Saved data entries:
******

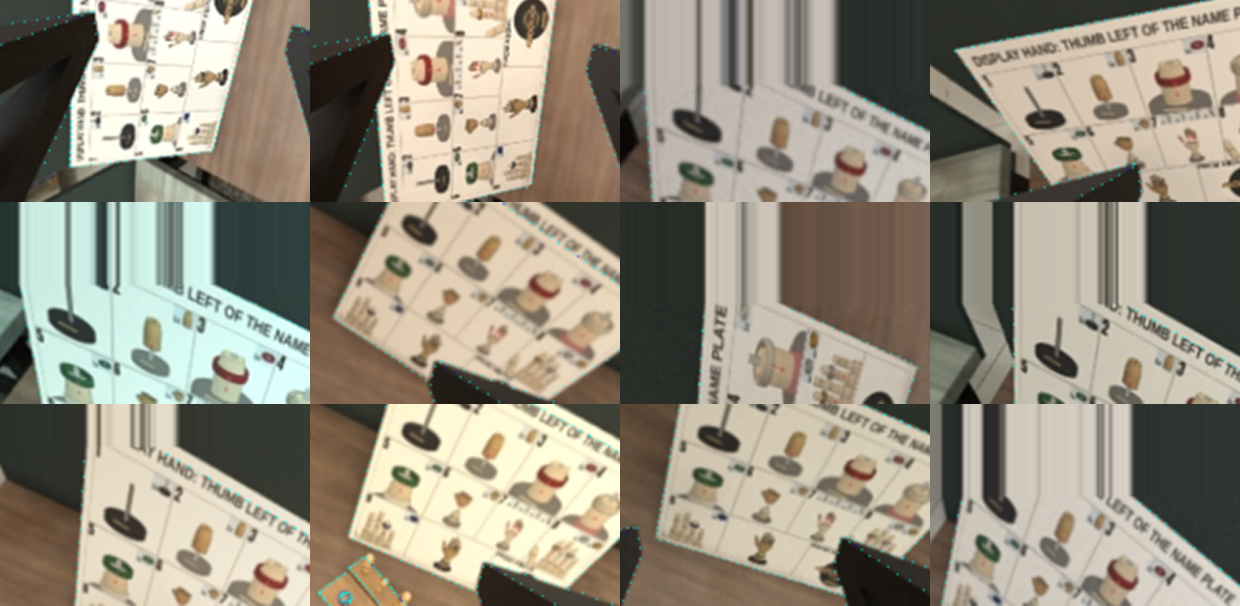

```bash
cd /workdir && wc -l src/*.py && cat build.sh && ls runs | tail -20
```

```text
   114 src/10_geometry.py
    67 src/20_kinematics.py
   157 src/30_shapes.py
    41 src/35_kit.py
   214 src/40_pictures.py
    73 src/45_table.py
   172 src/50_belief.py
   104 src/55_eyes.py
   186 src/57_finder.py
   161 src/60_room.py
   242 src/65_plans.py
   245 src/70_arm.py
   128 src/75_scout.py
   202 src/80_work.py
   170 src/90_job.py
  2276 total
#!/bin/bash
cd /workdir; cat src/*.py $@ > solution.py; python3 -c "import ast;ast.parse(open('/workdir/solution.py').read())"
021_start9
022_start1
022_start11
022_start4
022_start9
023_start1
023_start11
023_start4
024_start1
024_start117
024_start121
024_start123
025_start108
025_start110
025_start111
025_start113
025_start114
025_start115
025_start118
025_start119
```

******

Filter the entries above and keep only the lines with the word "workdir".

cd /workdir && wc -l src/*.py && cat build.sh && ls runs | tail -20
cd /workdir; cat src/*.py $@ > solution.py; python3 -c "import ast;ast.parse(open('/workdir/solution.py').read())"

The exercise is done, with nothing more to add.